Ernie is excellent in the way he sets up to the ball. The arms are allowed to ‘hang’ in a very relaxed fashion. He stands tall, which is something he is very careful to maintain. While it’s impossible fully appreciate this in still images, the thing you really notice standing next to Ernie is that even though he appears to be swinging very smoothly he is developing a tremendous amount of speed. He has that uncanny ability to turn his body fully – look at his wind-up and you’ll see that he has an amazing shoulder turn – and then unwind beautifully from the ground up, which enables him to stays behind the ball and really time the release to perfection. There is much to observe and learn from the sequences overleaf. Because of its fluidity, because of the fact Ernie is very flexible, very supple, it’s a swing that will be this good for a long, long time. - Kevin Smeltz

Golf swings are highly individual. We each have our own idiosyncrasies and tendencies to be aware of, and it's important when you work on your own swing not to get too hung up on the ideas of being in ‘textbook’ positions, because very few golfers out on tour actually achieve that (although Ernie gets closer than most!). What we are all striving for is a consistency of movement, and, with his trademark rhythm, this is perhaps Ernie’s greatest strength. - Kevin Smeltz

Simplify your swing thought: get left shoulder behind the ball

I like to stand tall over the ball. I take advantage of the fact I am 6’ 4”. I have to be careful not to let my chin drop on to my chest, as that can restrict the rotation of my upper body in the backswing. So I remind myself to keep my chin up and try to feel tall. I then take the club away on a pretty wide arc.

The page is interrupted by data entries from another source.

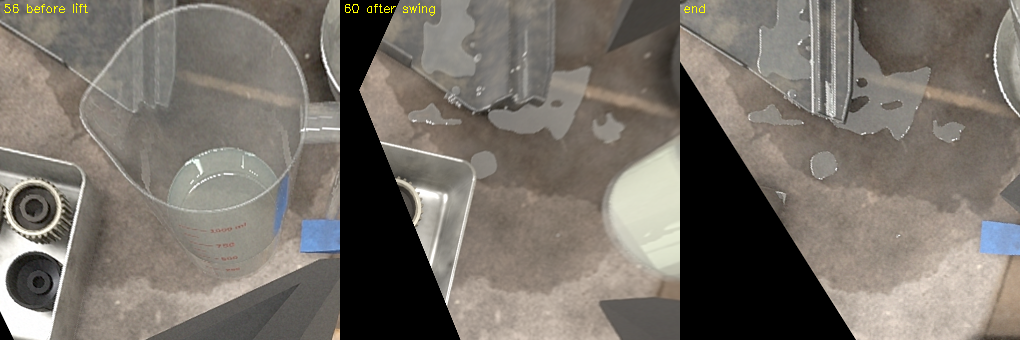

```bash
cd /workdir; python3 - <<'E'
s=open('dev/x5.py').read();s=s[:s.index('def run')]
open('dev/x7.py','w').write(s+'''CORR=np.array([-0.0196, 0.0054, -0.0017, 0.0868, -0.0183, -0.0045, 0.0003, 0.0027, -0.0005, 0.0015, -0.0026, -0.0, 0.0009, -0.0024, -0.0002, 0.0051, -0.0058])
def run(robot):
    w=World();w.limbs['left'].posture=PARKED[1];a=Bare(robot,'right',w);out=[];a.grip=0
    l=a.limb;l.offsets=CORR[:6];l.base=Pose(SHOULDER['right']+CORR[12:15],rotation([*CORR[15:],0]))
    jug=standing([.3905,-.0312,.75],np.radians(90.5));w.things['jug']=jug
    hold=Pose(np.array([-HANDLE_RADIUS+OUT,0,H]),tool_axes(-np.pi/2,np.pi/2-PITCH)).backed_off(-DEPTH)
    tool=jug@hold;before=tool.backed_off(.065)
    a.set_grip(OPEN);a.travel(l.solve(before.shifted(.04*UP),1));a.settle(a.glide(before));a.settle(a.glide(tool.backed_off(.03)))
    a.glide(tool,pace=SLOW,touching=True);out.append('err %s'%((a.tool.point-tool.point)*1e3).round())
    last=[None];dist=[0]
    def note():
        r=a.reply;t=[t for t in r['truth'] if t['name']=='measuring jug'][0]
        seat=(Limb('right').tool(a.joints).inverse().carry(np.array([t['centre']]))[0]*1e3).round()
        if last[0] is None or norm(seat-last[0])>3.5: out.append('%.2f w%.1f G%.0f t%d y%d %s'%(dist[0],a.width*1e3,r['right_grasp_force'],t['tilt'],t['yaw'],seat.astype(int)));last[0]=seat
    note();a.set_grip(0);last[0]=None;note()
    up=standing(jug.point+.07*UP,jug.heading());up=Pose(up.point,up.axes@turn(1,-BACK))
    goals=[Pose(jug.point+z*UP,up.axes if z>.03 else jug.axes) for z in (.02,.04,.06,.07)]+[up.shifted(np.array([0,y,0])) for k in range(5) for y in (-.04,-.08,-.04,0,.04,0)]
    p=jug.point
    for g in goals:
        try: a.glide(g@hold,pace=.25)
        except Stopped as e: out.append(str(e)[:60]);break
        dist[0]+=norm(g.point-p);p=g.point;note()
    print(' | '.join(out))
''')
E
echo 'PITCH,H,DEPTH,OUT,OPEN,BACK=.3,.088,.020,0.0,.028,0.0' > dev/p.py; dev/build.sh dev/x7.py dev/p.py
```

As long as I maintain my height with a solid leg action, with arms relaxed, a good coil of the upper body gets me into a compact backswing position, the clubshaft just about to the horizontal.

More than anything, I focus on getting my left shoulder stretched behind the ball as I complete my coil. You don’t want too many specific thoughts on backswing positions. If you just get your hands nicely on the club at the set-up, keep a soft grip pressure, and then think about getting the left shoulder behind the ball as you turn, you will achieve a good coil and plenty of power. All you have to do then is keep the grip relaxed and let the clubhead swing through the ball. Ernie Els

TALL AT THE SET-UP With just a gentle flex in the knees and not too much in the way of angle at the hips, Ernie uses his height to great advantage. He likes to think about standing ‘tall’ over the ball and that’s exactly the impression you get looking at this position – a terrific set-up to copy. The chin is up off the chest while the arms hang comfortably, relaxed. No tension here

THE MOVEAWAY A sound neutral grip allows Ernie to get the swing started on the natural path. The club here is perfectly on plane. This position is made possible by Ernie’s diligence at the set-up. Notice that the clubhead is still outside the hands – a situation that stays that way until the club is parallel to the ground

WRIST ‘SET’ Here we can see clearly the way the wrists are gradually hingeing to ‘set’ the club up on plane as the backswing continues. Also, note that the shoulders have turned more than the hips. His shoulders are in control and pulling on his hips as he generates this tremendous ‘coil’. The shaft is right on plane here (main image), running through the right forearm

AT THE TOP One of the remarkable aspects of Ernie’s swing is the way he is able to maintain a comfortably straight left arm all the way to the top – a sign of his incredible athleticism and flexibility. Keep in mind there should be no effort to keep it ‘locked’ or straight – that will create tension and cost you power. The club is in a terrific position, balanced between the elbows and parallel with the ball-to-target line

THE TRANSITION Unwinding naturally from the ground up rewards Ernie with this wonderful position on the way down to impact – the knees absorb the slight compression of the body as he prepares to fully unwind the spring and use the centrifugal forces thus generated to accelerate the clubhead into the back of the ball

IMPACT Freewheeling into impact, look at how Ernie’s right foot has rolled inward and the heel pulled up off the ground as his left side rotates and clears. We can also see very clearly that the club is approaching the ball from the inside

THROUGH THE BALL Having the club shaft ‘exit’ through the left shoulder (looking down the line, as we are here) confirms that Ernie has released the hands and arms correctly, ‘in sync’ with the rotation of his body – and that’s what delivers maximum clubhead speed through the ball

THE FINISH A classic follow-through position, chest and belt buckle turned well to the left of the target, the weight supported on the left side, body supported and balanced on the toe of the right shoe

THE SET-UP Picture perfect: Ernie displays a neutral grip, his spine angle is set slightly to the right of the ball (as he looks at it), the ball itself played just inside the left heel. His weight is split approx 60:40 in favour of the right side as Ernie gets himself ready to go. Take note at how relaxed his arms and shoulders are – a textbook lesson for every golfer

THE MOVEAWAY The first move reveals the key to just how in sync Ernie’s swing is from start to finish. Keep in mind that the clubhead has much further to travel than the shoulders and hips. This means it is important that the clubhead travel faster than the other parts in order to reach the top at the same time. The gradual wrist-set that you can see here initiates that proper sequence

HALFWAY BACK Left arm parallel to the ground, Ernie’s wrists have hinged up to ‘set’ the club at 90 degrees to the left arm, while his shoulders are around 75% turned. From here, all he has to do is complete the turning of the shoulders to reach a solid backswing position.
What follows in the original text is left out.